Creating and maintaining software shares more similarities with driving than with chess. It involves far more variables, and decisions are often based on nuanced judgment calls. While software development has a desired outcome, it’s rarely as singular as winning a chess game. Software is rarely “finished”; it evolves with new features and bug fixes – a continuous process. Chess games, in contrast, end definitively with a win or loss.
In software development, we strive to emulate the controlled rules of chess through technical specifications. Ideally, specs detail expected user interactions and program workflows – “to buy an e-sandwich, click this button, create this data structure, run this service.” However, reality rarely matches this ideal. More often, developers receive feature wishlists, napkin sketches of wireframes, and ambiguous requirement documents, leaving them to fill in the gaps with their best judgment.
Worse, requirements often shift or are disregarded entirely. Recently, I was asked to assist a team developing a system to provide COVID-19 health information via SMS in areas with unreliable Wi-Fi. Initially, I was enthusiastic about the project’s potential impact.
However, as the team described their vision, red flags emerged. Asking a retail customer to rate their shopping experience on a 1-10 scale is vastly different from conducting multi-step surveys with multiple-choice questions about COVID-19 symptoms via text message. While I didn’t refuse outright, I raised numerous potential points of failure and urged the team to clearly define how the system would handle incoming responses for each question. Should answers be comma-separated numbers corresponding to options? What happens if a response doesn’t match any valid options?
After these discussions, the team concluded that proceeding was too risky. Incredibly, this was deemed a success. Moving forward without addressing potential data errors would have been far more wasteful than halting the project.
So, is the vision of AI-driven software development to simply let stakeholders directly instruct a computer to create an SMS-based survey?

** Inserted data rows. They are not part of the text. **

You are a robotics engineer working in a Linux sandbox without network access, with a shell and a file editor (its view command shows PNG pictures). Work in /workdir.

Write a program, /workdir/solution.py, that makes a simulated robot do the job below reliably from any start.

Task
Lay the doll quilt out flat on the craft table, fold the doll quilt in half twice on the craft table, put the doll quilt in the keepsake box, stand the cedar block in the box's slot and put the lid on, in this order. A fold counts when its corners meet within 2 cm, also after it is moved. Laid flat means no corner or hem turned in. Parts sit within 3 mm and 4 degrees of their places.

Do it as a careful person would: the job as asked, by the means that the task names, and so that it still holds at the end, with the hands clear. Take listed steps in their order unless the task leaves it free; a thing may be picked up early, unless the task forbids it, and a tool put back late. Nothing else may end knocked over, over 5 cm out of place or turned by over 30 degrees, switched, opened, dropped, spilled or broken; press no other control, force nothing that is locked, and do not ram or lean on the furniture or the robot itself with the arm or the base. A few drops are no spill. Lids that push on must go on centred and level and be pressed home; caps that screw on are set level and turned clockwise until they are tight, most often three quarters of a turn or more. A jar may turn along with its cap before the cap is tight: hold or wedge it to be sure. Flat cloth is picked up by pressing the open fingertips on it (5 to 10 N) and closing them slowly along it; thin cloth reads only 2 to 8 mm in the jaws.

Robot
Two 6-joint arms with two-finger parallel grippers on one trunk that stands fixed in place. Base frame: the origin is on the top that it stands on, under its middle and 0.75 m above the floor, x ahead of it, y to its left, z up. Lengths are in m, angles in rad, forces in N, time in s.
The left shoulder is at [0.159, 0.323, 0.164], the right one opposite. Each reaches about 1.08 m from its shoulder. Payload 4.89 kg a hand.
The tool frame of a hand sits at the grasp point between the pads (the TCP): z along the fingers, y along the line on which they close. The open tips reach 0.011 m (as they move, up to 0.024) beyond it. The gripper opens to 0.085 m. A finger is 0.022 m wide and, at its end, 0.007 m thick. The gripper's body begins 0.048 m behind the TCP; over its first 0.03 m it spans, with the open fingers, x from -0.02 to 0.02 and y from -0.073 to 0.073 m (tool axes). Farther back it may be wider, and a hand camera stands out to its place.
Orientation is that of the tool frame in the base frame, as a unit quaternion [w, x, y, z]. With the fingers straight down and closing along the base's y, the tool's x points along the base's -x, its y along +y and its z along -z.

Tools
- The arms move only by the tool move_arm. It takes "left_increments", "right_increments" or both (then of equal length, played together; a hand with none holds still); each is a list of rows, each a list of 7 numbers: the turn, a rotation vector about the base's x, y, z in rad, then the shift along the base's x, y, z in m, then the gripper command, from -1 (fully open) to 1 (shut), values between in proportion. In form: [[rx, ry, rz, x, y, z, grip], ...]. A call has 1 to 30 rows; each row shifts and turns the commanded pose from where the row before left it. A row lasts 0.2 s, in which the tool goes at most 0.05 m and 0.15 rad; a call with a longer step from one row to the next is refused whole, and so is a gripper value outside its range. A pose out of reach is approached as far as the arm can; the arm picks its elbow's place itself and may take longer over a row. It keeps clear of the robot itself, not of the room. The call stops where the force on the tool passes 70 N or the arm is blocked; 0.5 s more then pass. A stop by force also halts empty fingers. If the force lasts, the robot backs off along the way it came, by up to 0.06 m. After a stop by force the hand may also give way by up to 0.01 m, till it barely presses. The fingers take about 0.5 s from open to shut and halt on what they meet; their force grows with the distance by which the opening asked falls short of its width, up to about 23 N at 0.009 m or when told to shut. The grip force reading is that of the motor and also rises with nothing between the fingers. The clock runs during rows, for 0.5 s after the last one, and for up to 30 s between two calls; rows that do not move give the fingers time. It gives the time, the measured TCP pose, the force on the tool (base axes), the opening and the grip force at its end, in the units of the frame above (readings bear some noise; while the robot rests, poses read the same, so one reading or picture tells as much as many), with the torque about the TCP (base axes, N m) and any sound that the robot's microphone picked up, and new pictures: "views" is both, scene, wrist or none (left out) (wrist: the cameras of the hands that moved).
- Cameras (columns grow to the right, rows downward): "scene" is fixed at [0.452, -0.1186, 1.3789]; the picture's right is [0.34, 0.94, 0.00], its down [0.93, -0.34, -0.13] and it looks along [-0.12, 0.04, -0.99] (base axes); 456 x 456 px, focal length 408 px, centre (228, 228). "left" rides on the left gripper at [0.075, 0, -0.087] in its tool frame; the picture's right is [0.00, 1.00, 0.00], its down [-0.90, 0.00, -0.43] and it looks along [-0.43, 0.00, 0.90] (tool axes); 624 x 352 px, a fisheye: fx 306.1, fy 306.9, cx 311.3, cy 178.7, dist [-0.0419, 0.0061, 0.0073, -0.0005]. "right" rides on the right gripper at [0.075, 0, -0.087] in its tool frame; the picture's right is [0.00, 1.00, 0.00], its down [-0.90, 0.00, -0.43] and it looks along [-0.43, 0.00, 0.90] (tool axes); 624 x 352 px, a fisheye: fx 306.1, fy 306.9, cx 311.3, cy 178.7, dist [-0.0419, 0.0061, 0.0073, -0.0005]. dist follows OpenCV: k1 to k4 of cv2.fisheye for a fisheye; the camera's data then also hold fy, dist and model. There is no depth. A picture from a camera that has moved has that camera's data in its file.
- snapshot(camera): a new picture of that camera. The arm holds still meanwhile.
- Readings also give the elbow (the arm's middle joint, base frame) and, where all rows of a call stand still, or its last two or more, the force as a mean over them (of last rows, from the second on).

Will AI proactively ask probing questions about handling data validation and error scenarios in SMS surveys? Will it anticipate and address the myriad potential human errors and edge cases inherent in such a system?
To create functional software, especially for complex systems like self-driving cars, AI needs precise, unambiguous instructions. Even seasoned developers sometimes uncover unforeseen challenges only after starting to code.
Over the past decade, the software industry has largely shifted from the Waterfall methodology to Agile. Waterfall emphasizes complete upfront specification of requirements before any coding begins. Agile, in contrast, embraces flexibility and iterative adjustments throughout development.
Many Waterfall projects failed because stakeholders, despite believing they understood and accurately documented their needs, were ultimately disappointed with the final product. Agile was intended as a remedy.
AI might excel at rewriting existing software for new hardware or modern programming languages. Many organizations still rely on COBOL, but COBOL programmers are becoming scarce. If the goal is clearly defined and unchanging, AI could potentially produce software faster and cheaper than human teams. AI could likely recreate existing software more efficiently than humans precisely because the hard work of defining what the software should do has already been done.
AI might actually be well-suited for the Waterfall process, sometimes jokingly called the “death march.” But humans struggle with Waterfall, not with the coding phase after requirements are finalized. The problem lies in everything before coding – in the inherently human process of understanding needs, anticipating complexities, and defining clear, complete, and consistent requirements, especially for something as nuanced and unpredictable as self-driving car behavior in the real world. Artificial intelligence is capable of extraordinary feats, but it cannot read minds or tell us what we truly need, particularly when it comes to navigating the infinite variables of the open road.